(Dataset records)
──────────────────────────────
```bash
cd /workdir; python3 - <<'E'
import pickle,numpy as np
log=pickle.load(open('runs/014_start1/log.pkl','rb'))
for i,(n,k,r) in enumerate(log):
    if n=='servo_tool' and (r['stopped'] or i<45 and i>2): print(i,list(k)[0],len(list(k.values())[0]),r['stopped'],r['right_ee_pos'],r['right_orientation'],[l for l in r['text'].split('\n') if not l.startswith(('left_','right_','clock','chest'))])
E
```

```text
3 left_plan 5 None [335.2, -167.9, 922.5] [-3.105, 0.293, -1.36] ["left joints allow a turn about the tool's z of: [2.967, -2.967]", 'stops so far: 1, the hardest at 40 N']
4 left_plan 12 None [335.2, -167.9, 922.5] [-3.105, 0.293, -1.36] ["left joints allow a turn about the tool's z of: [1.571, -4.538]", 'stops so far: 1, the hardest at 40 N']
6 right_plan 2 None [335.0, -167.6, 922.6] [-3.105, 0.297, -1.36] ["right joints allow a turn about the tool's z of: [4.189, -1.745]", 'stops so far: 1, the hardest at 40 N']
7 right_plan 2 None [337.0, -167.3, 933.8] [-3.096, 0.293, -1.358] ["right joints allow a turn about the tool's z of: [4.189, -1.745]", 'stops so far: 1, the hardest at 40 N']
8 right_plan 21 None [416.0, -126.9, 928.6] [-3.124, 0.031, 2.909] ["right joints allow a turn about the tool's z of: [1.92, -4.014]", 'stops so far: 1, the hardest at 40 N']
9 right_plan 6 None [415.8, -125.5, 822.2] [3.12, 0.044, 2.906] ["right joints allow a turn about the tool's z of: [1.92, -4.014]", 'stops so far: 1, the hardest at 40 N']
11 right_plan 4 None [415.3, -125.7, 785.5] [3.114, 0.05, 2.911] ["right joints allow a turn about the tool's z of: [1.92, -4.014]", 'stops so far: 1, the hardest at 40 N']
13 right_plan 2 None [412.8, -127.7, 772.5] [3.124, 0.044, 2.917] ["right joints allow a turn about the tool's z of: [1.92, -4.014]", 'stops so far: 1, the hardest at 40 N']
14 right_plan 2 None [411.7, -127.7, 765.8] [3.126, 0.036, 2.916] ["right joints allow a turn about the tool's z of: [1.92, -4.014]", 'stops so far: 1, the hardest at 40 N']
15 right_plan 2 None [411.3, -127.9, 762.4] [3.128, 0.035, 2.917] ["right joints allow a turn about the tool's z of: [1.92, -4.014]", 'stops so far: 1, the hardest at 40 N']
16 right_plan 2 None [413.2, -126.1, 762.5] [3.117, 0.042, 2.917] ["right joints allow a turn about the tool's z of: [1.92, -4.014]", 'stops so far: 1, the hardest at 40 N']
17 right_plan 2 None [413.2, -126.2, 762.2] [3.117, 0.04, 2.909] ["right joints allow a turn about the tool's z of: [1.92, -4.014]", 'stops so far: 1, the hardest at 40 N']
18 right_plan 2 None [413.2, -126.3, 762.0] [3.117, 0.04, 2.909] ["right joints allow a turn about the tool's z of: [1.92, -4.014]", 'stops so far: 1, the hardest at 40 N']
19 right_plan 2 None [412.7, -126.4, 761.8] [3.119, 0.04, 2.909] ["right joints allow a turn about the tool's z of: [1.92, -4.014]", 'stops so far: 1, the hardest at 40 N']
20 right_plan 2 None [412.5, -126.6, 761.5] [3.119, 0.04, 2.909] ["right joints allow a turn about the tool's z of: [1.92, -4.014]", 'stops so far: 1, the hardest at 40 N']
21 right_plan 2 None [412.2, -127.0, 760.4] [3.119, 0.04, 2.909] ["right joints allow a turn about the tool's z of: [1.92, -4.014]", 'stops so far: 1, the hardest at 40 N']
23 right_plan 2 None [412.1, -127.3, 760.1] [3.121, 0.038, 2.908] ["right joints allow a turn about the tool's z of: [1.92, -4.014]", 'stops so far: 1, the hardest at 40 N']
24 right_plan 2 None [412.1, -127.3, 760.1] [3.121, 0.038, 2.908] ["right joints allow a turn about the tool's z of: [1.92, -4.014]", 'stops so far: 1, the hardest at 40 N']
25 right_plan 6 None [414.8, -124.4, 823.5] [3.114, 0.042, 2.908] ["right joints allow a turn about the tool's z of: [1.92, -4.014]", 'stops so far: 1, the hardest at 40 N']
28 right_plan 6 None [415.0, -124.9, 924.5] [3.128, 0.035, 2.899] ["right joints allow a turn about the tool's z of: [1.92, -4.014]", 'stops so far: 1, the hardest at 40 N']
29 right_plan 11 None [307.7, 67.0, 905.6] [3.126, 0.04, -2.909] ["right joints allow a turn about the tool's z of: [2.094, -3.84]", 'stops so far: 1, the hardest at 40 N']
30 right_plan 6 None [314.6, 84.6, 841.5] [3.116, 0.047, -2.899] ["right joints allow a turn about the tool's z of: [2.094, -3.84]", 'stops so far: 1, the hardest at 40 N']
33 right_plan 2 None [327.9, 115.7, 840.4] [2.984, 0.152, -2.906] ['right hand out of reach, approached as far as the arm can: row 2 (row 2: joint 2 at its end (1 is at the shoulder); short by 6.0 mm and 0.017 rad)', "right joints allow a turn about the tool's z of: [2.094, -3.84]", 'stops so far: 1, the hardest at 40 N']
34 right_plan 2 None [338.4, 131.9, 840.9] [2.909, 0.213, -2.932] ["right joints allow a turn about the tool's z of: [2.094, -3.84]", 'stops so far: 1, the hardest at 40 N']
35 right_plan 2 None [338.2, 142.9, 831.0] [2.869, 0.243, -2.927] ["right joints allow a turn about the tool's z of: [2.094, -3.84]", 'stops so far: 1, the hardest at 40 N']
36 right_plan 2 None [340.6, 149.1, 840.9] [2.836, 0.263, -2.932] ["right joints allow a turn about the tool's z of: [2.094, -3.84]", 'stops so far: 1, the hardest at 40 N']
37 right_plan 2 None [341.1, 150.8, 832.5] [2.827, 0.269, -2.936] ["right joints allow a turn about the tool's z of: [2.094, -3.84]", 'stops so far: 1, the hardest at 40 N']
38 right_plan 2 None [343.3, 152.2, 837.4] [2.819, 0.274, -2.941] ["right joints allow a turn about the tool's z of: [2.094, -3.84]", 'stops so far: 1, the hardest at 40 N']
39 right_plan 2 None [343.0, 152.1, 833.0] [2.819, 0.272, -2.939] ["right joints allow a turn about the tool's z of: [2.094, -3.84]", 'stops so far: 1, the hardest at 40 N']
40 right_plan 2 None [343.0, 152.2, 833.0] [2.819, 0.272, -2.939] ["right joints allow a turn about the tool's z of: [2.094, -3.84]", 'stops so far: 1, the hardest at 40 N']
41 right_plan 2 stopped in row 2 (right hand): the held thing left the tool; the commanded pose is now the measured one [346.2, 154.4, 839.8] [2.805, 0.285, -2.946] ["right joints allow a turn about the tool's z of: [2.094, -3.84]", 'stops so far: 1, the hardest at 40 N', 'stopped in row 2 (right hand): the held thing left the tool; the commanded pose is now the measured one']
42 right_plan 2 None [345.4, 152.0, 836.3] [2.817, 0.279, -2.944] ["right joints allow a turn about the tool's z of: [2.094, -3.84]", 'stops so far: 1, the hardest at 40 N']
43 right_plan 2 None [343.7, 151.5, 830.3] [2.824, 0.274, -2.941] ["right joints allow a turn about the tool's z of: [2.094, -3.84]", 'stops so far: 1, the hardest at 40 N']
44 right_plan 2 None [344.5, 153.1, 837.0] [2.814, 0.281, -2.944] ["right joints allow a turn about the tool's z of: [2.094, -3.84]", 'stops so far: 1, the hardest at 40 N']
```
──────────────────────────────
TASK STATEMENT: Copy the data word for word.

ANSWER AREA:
```bash
cd /workdir; python3 - <<'E'
import pickle,numpy as np
log=pickle.load(open('runs/014_start1/log.pkl','rb'))
for i,(n,k,r) in enumerate(log):
    if n=='servo_tool' and (r['stopped'] or i<45 and i>2): print(i,list(k)[0],len(list(k.values())[0]),r['stopped'],r['right_ee_pos'],r['right_orientation'],[l for l in r['text'].split('\n') if not l.startswith(('left_','right_','clock','chest'))])
E
```

```text
3 left_plan 5 None [335.2, -167.9, 922.5] [-3.105, 0.293, -1.36] ["left joints allow a turn about the tool's z of: [2.967, -2.967]", 'stops so far: 1, the hardest at 40 N']
4 left_plan 12 None [335.2, -167.9, 922.5] [-3.105, 0.293, -1.36] ["left joints allow a turn about the tool's z of: [1.571, -4.538]", 'stops so far: 1, the hardest at 40 N']
6 right_plan 2 None [335.0, -167.6, 922.6] [-3.105, 0.297, -1.36] ["right joints allow a turn about the tool's z of: [4.189, -1.745]", 'stops so far: 1, the hardest at 40 N']
7 right_plan 2 None [337.0, -167.3, 933.8] [-3.096, 0.293, -1.358] ["right joints allow a turn about the tool's z of: [4.189, -1.745]", 'stops so far: 1, the hardest at 40 N']
8 right_plan 21 None [416.0, -126.9, 928.6] [-3.124, 0.031, 2.909] ["right joints allow a turn about the tool's z of: [1.92, -4.014]", 'stops so far: 1, the hardest at 40 N']
9 right_plan 6 None [415.8, -125.5, 822.2] [3.12, 0.044, 2.906] ["right joints allow a turn about the tool's z of: [1.92, -4.014]", 'stops so far: 1, the hardest at 40 N']
11 right_plan 4 None [415.3, -125.7, 785.5] [3.114, 0.05, 2.911] ["right joints allow a turn about the tool's z of: [1.92, -4.014]", 'stops so far: 1, the hardest at 40 N']
13 right_plan 2 None [412.8, -127.7, 772.5] [3.124, 0.044, 2.917] ["right joints allow a turn about the tool's z of: [1.92, -4.014]", 'stops so far: 1, the hardest at 40 N']
14 right_plan 2 None [411.7, -127.7, 765.8] [3.126, 0.036, 2.916] ["right joints allow a turn about the tool's z of: [1.92, -4.014]", 'stops so far: 1, the hardest at 40 N']
15 right_plan 2 None [411.3, -127.9, 762.4] [3.128, 0.035, 2.917] ["right joints allow a turn about the tool's z of: [1.92, -4.014]", 'stops so far: 1, the hardest at 40 N']
16 right_plan 2 None [413.2, -126.1, 762.5] [3.117, 0.042, 2.917] ["right joints allow a turn about the tool's z of: [1.92, -4.014]", 'stops so far: 1, the hardest at 40 N']
17 right_plan 2 None [413.2, -126.2, 762.2] [3.117, 0.04, 2.909] ["right joints allow a turn about the tool's z of: [1.92, -4.014]", 'stops so far: 1, the hardest at 40 N']
18 right_plan 2 None [413.2, -126.3, 762.0] [3.117, 0.04, 2.909] ["right joints allow a turn about the tool's z of: [1.92, -4.014]", 'stops so far: 1, the hardest at 40 N']
19 right_plan 2 None [412.7, -126.4, 761.8] [3.119, 0.04, 2.909] ["right joints allow a turn about the tool's z of: [1.92, -4.014]", 'stops so far: 1, the hardest at 40 N']
20 right_plan 2 None [412.5, -126.6, 761.5] [3.119, 0.04, 2.909] ["right joints allow a turn about the tool's z of: [1.92, -4.014]", 'stops so far: 1, the hardest at 40 N']
21 right_plan 2 None [412.2, -127.0, 760.4] [3.119, 0.04, 2.909] ["right joints allow a turn about the tool's z of: [1.92, -4.014]", 'stops so far: 1, the hardest at 40 N']
23 right_plan 2 None [412.1, -127.3, 760.1] [3.121, 0.038, 2.908] ["right joints allow a turn about the tool's z of: [1.92, -4.014]", 'stops so far: 1, the hardest at 40 N']
24 right_plan 2 None [412.1, -127.3, 760.1] [3.121, 0.038, 2.908] ["right joints allow a turn about the tool's z of: [1.92, -4.014]", 'stops so far: 1, the hardest at 40 N']
25 right_plan 6 None [414.8, -124.4, 823.5] [3.114, 0.042, 2.908] ["right joints allow a turn about the tool's z of: [1.92, -4.014]", 'stops so far: 1, the hardest at 40 N']
28 right_plan 6 None [415.0, -124.9, 924.5] [3.128, 0.035, 2.899] ["right joints allow a turn about the tool's z of: [1.92, -4.014]", 'stops so far: 1, the hardest at 40 N']
29 right_plan 11 None [307.7, 67.0, 905.6] [3.126, 0.04, -2.909] ["right joints allow a turn about the tool's z of: [2.094, -3.84]", 'stops so far: 1, the hardest at 40 N']
30 right_plan 6 None [314.6, 84.6, 841.5] [3.116, 0.047, -2.899] ["right joints allow a turn about the tool's z of: [2.094, -3.84]", 'stops so far: 1, the hardest at 40 N']
33 right_plan 2 None [327.9, 115.7, 840.4] [2.984, 0.152, -2.906] ['right hand out of reach, approached as far as the arm can: row 2 (row 2: joint 2 at its end (1 is at the shoulder); short by 6.0 mm and 0.017 rad)', "right joints allow a turn about the tool's z of: [2.094, -3.84]", 'stops so far: 1, the hardest at 40 N']
34 right_plan 2 None [338.4, 131.9, 840.9] [2.909, 0.213, -2.932] ["right joints allow a turn about the tool's z of: [2.094, -3.84]", 'stops so far: 1, the hardest at 40 N']
35 right_plan 2 None [338.2, 142.9, 831.0] [2.869, 0.243, -2.927] ["right joints allow a turn about the tool's z of: [2.094, -3.84]", 'stops so far: 1, the hardest at 40 N']
36 right_plan 2 None [340.6, 149.1, 840.9] [2.836, 0.263, -2.932] ["right joints allow a turn about the tool's z of: [2.094, -3.84]", 'stops so far: 1, the hardest at 40 N']
37 right_plan 2 None [341.1, 150.8, 832.5] [2.827, 0.269, -2.936] ["right joints allow a turn about the tool's z of: [2.094, -3.84]", 'stops so far: 1, the hardest at 40 N']
38 right_plan 2 None [343.3, 152.2, 837.4] [2.819, 0.274, -2.941] ["right joints allow a turn about the tool's z of: [2.094, -3.84]", 'stops so far: 1, the hardest at 40 N']
39 right_plan 2 None [343.0, 152.1, 833.0] [2.819, 0.272, -2.939] ["right joints allow a turn about the tool's z of: [2.094, -3.84]", 'stops so far: 1, the hardest at 40 N']
40 right_plan 2 None [343.0, 152.2, 833.0] [2.819, 0.272, -2.939] ["right joints allow a turn about the tool's z of: [2.094, -3.84]", 'stops so far: 1, the hardest at 40 N']
41 right_plan 2 stopped in row 2 (right hand): the held thing left the tool; the commanded pose is now the measured one [346.2, 154.4, 839.8] [2.805, 0.285, -2.946] ["right joints allow a turn about the tool's z of: [2.094, -3.84]", 'stops so far: 1, the hardest at 40 N', 'stopped in row 2 (right hand): the held thing left the tool; the commanded pose is now the measured one']
42 right_plan 2 None [345.4, 152.0, 836.3] [2.817, 0.279, -2.944] ["right joints allow a turn about the tool's z of: [2.094, -3.84]", 'stops so far: 1, the hardest at 40 N']
43 right_plan 2 None [343.7, 151.5, 830.3] [2.824, 0.274, -2.941] ["right joints allow a turn about the tool's z of: [2.094, -3.84]", 'stops so far: 1, the hardest at 40 N']
44 right_plan 2 None [344.5, 153.1, 837.0] [2.814, 0.281, -2.944] ["right joints allow a turn about the tool's z of: [2.094, -3.84]", 'stops so far: 1, the hardest at 40 N']
```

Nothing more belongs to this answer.